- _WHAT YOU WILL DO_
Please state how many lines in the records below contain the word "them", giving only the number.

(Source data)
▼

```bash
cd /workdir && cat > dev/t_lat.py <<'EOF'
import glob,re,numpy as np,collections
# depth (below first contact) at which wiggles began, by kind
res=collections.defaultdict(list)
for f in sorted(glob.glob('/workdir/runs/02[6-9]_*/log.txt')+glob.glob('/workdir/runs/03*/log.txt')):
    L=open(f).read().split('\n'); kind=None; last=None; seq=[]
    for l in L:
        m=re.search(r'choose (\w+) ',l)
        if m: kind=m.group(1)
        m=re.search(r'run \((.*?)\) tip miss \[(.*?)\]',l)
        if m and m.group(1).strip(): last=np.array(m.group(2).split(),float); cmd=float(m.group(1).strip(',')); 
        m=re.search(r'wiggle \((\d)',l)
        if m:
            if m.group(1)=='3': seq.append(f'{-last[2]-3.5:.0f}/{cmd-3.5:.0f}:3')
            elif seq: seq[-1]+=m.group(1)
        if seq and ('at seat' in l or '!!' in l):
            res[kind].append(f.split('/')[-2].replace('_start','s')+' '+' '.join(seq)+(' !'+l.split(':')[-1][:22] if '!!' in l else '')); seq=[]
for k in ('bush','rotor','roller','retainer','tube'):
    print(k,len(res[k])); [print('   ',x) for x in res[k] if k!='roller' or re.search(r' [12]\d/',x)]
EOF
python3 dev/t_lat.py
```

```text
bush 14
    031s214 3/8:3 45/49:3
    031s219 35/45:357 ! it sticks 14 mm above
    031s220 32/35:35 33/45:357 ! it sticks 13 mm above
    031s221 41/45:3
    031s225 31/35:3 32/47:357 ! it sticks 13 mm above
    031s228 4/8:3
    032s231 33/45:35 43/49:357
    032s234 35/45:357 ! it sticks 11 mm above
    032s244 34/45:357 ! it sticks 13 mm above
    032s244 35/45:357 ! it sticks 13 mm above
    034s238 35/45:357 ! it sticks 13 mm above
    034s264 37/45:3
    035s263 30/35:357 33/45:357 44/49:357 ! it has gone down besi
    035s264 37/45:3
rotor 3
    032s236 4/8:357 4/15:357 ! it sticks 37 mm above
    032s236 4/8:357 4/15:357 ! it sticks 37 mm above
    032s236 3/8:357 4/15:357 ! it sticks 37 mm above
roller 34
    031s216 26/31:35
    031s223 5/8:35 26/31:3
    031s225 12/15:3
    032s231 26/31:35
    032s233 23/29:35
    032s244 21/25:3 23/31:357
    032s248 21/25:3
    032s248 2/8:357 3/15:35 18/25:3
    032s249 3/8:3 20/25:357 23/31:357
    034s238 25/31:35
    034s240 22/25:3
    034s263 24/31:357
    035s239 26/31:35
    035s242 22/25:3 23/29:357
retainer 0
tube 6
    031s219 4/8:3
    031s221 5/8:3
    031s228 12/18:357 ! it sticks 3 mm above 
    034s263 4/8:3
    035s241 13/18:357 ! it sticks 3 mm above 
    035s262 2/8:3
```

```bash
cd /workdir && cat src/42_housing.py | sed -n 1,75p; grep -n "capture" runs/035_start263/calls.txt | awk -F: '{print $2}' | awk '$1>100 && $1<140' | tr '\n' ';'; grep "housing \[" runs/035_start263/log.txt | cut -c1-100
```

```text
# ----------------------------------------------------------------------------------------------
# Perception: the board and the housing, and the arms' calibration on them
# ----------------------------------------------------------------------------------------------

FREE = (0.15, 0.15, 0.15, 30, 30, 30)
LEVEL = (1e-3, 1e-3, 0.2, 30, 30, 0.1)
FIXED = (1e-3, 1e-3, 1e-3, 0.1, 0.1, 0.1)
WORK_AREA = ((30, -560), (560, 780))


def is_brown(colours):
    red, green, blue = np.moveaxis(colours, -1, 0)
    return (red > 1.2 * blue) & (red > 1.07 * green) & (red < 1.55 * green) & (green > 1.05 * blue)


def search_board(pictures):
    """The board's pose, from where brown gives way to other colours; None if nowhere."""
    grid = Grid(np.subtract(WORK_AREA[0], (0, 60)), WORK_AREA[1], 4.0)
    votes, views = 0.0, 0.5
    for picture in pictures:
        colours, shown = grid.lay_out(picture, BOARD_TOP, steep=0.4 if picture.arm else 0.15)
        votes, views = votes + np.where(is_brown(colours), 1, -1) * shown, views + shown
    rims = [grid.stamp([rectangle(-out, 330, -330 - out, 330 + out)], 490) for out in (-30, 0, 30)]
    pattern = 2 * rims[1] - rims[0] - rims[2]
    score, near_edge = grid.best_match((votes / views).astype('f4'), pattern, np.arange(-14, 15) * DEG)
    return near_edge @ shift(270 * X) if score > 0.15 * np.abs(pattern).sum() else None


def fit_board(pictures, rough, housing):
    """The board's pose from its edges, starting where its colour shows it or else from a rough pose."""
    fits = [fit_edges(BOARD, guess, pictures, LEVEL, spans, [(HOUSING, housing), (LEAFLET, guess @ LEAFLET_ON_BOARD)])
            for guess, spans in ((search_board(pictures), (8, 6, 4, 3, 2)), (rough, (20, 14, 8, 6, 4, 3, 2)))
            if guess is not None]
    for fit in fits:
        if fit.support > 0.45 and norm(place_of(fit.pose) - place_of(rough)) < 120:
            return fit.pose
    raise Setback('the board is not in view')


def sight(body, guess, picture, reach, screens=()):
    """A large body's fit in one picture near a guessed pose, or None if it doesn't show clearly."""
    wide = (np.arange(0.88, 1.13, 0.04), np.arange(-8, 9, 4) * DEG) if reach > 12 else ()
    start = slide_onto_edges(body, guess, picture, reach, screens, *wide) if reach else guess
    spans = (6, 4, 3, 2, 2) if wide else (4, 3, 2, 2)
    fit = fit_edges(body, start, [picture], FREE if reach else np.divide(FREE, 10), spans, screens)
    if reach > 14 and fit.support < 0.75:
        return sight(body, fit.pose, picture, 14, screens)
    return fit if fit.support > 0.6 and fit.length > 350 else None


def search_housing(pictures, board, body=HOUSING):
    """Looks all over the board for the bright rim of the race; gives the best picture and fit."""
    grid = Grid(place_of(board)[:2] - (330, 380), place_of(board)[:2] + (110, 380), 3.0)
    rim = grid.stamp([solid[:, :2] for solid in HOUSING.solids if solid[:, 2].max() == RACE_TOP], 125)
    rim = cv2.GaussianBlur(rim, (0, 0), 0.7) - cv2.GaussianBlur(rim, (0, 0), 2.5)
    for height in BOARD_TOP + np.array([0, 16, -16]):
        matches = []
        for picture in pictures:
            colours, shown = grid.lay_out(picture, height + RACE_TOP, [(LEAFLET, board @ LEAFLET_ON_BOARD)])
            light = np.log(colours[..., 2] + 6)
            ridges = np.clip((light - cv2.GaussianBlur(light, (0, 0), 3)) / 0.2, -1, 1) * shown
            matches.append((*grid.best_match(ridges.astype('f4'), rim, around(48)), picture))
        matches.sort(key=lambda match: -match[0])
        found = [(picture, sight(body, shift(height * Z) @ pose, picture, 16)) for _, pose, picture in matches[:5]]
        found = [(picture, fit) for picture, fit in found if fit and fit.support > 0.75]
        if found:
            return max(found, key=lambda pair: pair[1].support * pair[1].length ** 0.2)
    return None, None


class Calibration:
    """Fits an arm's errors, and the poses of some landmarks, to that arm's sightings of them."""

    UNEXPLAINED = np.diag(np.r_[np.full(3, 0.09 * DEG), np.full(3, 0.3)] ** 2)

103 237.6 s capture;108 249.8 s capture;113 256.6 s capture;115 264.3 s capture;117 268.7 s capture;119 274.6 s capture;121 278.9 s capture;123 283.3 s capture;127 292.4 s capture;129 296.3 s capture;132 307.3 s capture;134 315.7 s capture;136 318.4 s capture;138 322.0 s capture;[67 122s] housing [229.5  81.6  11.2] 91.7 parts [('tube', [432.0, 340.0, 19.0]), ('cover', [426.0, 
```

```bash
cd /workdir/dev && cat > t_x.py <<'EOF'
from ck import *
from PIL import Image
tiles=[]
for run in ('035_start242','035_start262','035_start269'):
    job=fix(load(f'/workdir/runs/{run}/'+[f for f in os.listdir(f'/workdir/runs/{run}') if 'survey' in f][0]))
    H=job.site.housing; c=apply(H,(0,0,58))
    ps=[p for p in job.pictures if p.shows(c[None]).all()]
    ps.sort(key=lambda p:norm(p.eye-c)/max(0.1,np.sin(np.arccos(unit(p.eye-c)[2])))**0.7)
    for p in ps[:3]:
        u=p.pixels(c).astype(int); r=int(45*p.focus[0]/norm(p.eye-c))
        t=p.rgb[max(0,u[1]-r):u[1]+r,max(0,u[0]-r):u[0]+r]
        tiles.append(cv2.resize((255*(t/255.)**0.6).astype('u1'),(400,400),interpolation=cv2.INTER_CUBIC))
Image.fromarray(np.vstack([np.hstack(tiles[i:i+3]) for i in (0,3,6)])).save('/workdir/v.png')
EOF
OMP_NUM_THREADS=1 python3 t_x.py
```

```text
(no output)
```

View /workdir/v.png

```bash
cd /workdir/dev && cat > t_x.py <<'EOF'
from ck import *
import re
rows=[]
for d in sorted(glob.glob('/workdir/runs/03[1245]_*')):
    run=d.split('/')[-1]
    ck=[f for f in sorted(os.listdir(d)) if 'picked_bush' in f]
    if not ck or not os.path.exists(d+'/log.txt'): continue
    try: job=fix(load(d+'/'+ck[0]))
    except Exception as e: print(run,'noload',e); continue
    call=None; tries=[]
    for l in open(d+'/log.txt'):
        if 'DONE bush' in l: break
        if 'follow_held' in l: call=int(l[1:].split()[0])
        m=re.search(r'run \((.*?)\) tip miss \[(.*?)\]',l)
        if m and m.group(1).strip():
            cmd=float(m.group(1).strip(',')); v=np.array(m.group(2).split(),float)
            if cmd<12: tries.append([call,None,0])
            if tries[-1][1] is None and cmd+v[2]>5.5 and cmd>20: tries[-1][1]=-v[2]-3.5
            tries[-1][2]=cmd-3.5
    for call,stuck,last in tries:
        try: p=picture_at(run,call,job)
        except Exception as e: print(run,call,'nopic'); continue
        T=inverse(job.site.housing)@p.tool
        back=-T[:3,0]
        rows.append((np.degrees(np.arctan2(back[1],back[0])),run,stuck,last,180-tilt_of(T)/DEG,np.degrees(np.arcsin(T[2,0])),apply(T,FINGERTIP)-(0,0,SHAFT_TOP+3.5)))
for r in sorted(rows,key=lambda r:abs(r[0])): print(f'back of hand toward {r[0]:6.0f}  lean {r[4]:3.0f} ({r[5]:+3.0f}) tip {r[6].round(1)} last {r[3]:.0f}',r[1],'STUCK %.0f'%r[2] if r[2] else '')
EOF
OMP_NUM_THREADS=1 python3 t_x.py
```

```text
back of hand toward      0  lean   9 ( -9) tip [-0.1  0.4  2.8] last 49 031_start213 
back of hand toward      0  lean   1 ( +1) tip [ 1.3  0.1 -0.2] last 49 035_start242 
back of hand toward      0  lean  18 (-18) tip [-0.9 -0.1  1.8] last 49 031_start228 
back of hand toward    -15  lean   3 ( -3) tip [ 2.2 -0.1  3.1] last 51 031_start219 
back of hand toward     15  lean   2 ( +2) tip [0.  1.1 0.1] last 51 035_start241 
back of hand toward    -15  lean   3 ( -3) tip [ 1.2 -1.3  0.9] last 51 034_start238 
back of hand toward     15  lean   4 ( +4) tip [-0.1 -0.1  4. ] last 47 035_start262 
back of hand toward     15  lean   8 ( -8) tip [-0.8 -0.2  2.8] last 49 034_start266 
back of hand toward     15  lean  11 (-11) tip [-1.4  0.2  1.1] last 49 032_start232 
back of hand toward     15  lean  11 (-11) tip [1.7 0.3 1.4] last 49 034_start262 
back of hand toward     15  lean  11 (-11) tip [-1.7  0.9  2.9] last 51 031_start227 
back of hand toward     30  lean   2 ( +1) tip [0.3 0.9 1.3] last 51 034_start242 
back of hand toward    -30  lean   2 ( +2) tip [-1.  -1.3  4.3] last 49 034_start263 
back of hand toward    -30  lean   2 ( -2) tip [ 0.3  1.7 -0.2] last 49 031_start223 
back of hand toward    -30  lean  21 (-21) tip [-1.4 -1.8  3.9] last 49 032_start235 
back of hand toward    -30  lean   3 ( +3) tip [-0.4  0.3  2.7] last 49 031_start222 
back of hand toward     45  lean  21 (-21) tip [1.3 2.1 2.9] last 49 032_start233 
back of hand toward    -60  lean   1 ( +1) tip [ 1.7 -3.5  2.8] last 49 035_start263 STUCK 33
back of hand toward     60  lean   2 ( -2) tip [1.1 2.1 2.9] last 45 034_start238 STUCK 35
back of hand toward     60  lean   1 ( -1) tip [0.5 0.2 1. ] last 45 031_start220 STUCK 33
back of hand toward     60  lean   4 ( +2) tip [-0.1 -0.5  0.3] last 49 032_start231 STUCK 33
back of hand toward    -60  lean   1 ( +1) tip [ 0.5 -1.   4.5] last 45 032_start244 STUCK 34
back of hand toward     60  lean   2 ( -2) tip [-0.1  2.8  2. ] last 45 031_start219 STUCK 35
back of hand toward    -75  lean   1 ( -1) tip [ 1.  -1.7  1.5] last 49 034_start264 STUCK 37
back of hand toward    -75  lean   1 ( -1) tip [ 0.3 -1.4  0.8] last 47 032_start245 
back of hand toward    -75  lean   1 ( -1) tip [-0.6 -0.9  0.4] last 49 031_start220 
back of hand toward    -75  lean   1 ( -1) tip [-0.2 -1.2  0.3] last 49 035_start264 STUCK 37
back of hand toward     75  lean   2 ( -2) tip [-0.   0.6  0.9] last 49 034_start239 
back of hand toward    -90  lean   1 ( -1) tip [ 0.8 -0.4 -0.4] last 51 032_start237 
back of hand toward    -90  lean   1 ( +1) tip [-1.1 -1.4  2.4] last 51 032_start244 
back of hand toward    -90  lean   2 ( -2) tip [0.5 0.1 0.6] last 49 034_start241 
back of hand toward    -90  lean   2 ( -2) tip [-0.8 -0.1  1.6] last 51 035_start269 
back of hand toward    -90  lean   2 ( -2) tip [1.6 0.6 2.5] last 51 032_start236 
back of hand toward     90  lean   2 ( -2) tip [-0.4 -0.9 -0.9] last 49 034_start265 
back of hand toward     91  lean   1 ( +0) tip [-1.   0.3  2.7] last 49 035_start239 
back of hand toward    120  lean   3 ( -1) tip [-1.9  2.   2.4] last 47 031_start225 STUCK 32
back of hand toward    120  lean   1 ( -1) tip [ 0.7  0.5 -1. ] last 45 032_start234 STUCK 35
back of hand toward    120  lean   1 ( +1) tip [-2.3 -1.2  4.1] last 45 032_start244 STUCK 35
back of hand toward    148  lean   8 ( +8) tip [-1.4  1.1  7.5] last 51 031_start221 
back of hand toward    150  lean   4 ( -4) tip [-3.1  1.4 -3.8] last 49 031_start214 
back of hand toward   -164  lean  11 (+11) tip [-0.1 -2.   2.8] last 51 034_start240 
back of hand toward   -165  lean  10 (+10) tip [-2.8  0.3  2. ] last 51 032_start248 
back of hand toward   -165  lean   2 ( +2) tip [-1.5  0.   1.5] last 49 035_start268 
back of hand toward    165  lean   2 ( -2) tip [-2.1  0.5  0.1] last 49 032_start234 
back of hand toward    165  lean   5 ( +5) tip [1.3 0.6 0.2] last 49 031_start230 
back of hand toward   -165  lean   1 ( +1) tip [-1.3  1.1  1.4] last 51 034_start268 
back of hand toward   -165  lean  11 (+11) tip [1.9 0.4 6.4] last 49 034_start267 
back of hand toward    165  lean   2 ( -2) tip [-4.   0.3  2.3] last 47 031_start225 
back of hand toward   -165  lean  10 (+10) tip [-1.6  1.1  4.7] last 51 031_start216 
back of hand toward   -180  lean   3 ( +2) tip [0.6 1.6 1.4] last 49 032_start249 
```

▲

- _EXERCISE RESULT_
2